Booker released a detailed report taking the three companies to task -- along with seven other pharmaceutical companies -- for failing to cut drug prices following a corporate tax cut that delivered billions in savings for the companies.
In the past, Booker was a solid vote for the interests of the pharmaceutical industry and the jobs that they created in the Garden State. And his critics were quick to point out that the Big Pharma firms were generous with their support of Booker, sending more than $400,000 in contributions his way since 2013.

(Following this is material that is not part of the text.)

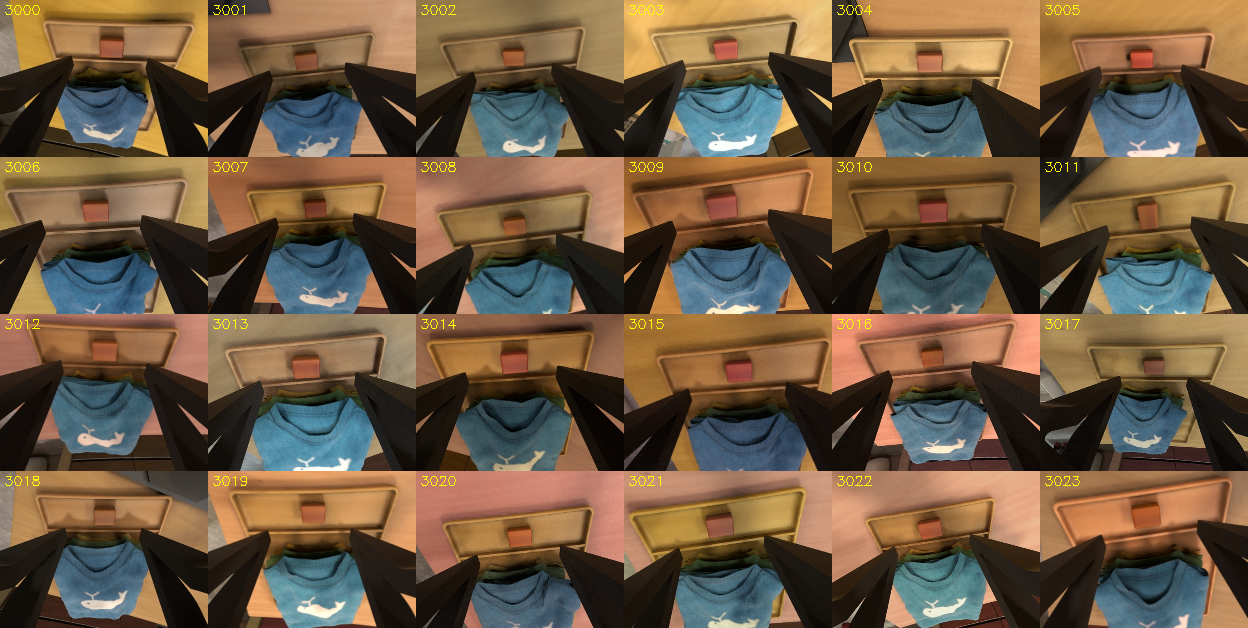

But the romance has soured. Booker, a leading new voice in the Democratic Party, announced last June that his acceptance of political donations coming from the pharmaceutical industry were being put on hold because they were becoming a distraction in his efforts to bring down drug prices. In February Booker said he was done taking political donations from political action committees, or PACs.
It has been rumored that Booker is among a small group of Democrats considering a run for the White House in 2020 and his new position on political donations may be a nod to that effort.
But that doesn't explain the 16-page report that not only criticizes 10 pharma companies for not lowering drug prices but outlines billions in stock buybacks as well as actual increases in drug prices. "Instead of using the windfall to benefit consumers in the form of lower drug prices, they're using their savings to line the pockets of wealthy shareholders and executives. That's unacceptable."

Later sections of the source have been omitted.